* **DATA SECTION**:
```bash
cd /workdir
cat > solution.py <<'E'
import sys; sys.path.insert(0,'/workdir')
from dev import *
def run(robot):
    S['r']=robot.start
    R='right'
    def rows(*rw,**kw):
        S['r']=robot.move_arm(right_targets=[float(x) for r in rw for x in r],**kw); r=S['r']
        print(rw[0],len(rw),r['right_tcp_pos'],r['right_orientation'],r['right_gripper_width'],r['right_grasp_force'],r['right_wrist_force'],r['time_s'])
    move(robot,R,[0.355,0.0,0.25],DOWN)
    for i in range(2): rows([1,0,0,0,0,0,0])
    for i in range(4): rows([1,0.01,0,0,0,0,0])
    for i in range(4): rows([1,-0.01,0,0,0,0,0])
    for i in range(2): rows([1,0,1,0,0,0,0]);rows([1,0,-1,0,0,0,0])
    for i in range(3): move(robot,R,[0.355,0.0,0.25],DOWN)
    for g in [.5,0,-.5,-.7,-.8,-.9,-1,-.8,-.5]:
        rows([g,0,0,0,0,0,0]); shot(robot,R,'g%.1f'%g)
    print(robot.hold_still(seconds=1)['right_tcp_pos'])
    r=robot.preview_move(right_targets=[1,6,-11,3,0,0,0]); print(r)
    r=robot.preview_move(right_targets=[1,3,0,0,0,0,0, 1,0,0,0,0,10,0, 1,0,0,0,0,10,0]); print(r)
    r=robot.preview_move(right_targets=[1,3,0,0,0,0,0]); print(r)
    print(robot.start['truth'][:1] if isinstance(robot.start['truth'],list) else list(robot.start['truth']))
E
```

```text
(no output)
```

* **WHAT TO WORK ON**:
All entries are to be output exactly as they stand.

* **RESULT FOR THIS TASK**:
```bash
cd /workdir
cat > solution.py <<'E'
import sys; sys.path.insert(0,'/workdir')
from dev import *
def run(robot):
    S['r']=robot.start
    R='right'
    def rows(*rw,**kw):
        S['r']=robot.move_arm(right_targets=[float(x) for r in rw for x in r],**kw); r=S['r']
        print(rw[0],len(rw),r['right_tcp_pos'],r['right_orientation'],r['right_gripper_width'],r['right_grasp_force'],r['right_wrist_force'],r['time_s'])
    move(robot,R,[0.355,0.0,0.25],DOWN)
    for i in range(2): rows([1,0,0,0,0,0,0])
    for i in range(4): rows([1,0.01,0,0,0,0,0])
    for i in range(4): rows([1,-0.01,0,0,0,0,0])
    for i in range(2): rows([1,0,1,0,0,0,0]);rows([1,0,-1,0,0,0,0])
    for i in range(3): move(robot,R,[0.355,0.0,0.25],DOWN)
    for g in [.5,0,-.5,-.7,-.8,-.9,-1,-.8,-.5]:
        rows([g,0,0,0,0,0,0]); shot(robot,R,'g%.1f'%g)
    print(robot.hold_still(seconds=1)['right_tcp_pos'])
    r=robot.preview_move(right_targets=[1,6,-11,3,0,0,0]); print(r)
    r=robot.preview_move(right_targets=[1,3,0,0,0,0,0, 1,0,0,0,0,10,0, 1,0,0,0,0,10,0]); print(r)
    r=robot.preview_move(right_targets=[1,3,0,0,0,0,0]); print(r)
    print(robot.start['truth'][:1] if isinstance(robot.start['truth'],list) else list(robot.start['truth']))
E
```

```text
(no output)
```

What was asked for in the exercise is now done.